Die Hundstage, die Ende Juli eine Rekord-Hitzewelle nach Deutschland gebracht haben, gehen am 23. August zu Ende. Schon seit der Antike gelten sie als die heißeste Zeit des Jahres in Europa. "In Berlin und Brandenburg hat diese Periode ihrem Ruf am Anfang alle Ehre gemacht", sagte Dennis Dalter. "Jetzt haben wir die große Hitze schon hinter uns." Es sei aber möglich, dass der September noch einmal einzelne Tage mit bis zu 30 Grad bringe. "Das hatten wir schon öfter."

Einen kleinen Temperaturanstieg erwartet der Meteorologe zum Wochenende: "Da sind bis zu 28 Grad möglich. In der kommenden Woche kehren die kühleren Temperaturen aber zurück." Neue Hitze-Rekorde, wie Brandenburg sie Ende Juni aufstellte, als das Thermometer über 39 Grad kletterte, hält Dennis Dalter in diesem Jahr für "relativ ausgeschlossen."

Es bleibt zu trocken

Er betont aber gleichzeitig: "Verglichen mit dem langjährigen Mittel ist der August bisher drei Grad zu warm." Außerdem bleibe die Trockenheit ein Problem. "In Potsdam sind seit Anfang August bis Sonntag nur 0,6 Liter Regen pro Quadratmeter gefallen. Normalerweise regnet es im ganzen August 60 Liter in Potsdam. Das heißt: Bislang ist nur ein Prozent der normalen Regenmenge gefallen – und das obwohl der Monat schon fast zur Hälfte rum ist."

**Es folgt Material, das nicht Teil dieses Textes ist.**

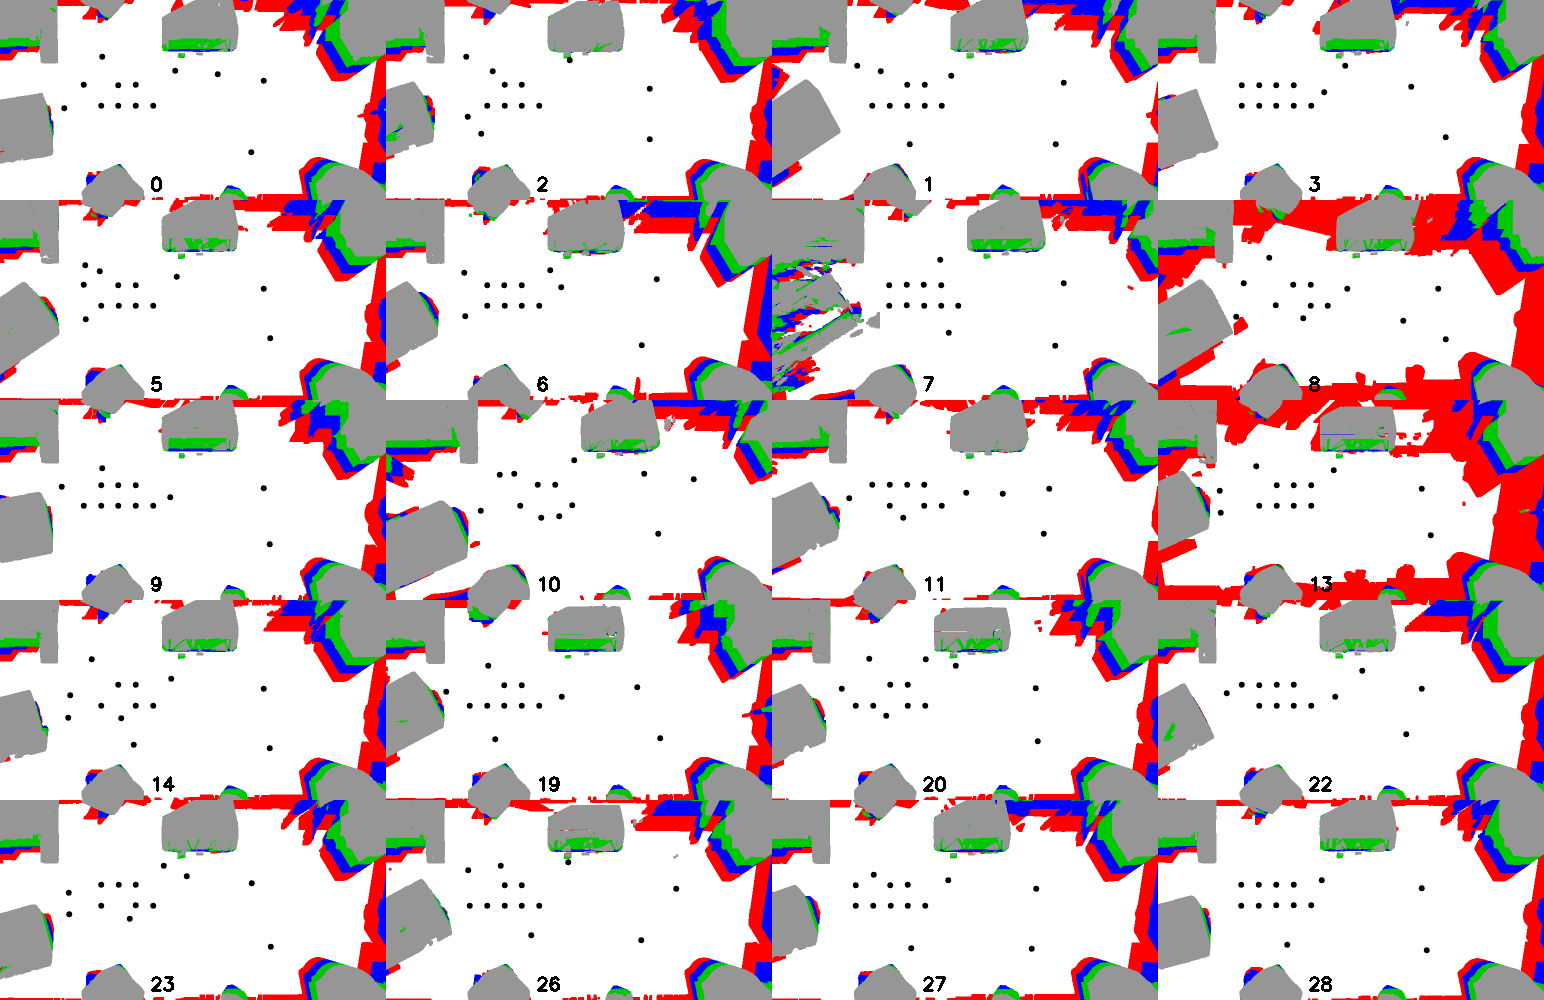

Das wird sich laut den Prognosen auch in den nächsten Tagen nicht ändern. Es könne durchaus einzelne Schauer und Gewitter geben – zum Beispiel am Dienstag in der Prignitz und der Uckermark, "aber es wird nicht mehr als der berühmte Tropfen auf den heißen Stein". Die Gefahr von Waldbränden bleibe damit bestehen, warnt Dennis Dalter. Aktuell liegt sie in den meisten Brandenburger Landkreisen bei der mittleren Gefahrenstufe 3 [brandenburg.de].

Ergiebiger Regen? Nicht in Sicht

Normalerweise bringen die Sommermonate Berlin und Brandenburg die meisten Niederschläge. Doch schon seit Jahren beobachtet der Meteorologe, dass flächendeckender Landregen zur Seltenheit werde. "Niederschlag, der einen ganzen Tag oder länger anhält, ist Mangelware, seit ich vor zehn Jahren meine Arbeit bei der Meteogroup begonnen habe", sagte Dalter Dagegen hätten Extremphänomene wie Starkregen oder Hitze-Rekorde zugenommen.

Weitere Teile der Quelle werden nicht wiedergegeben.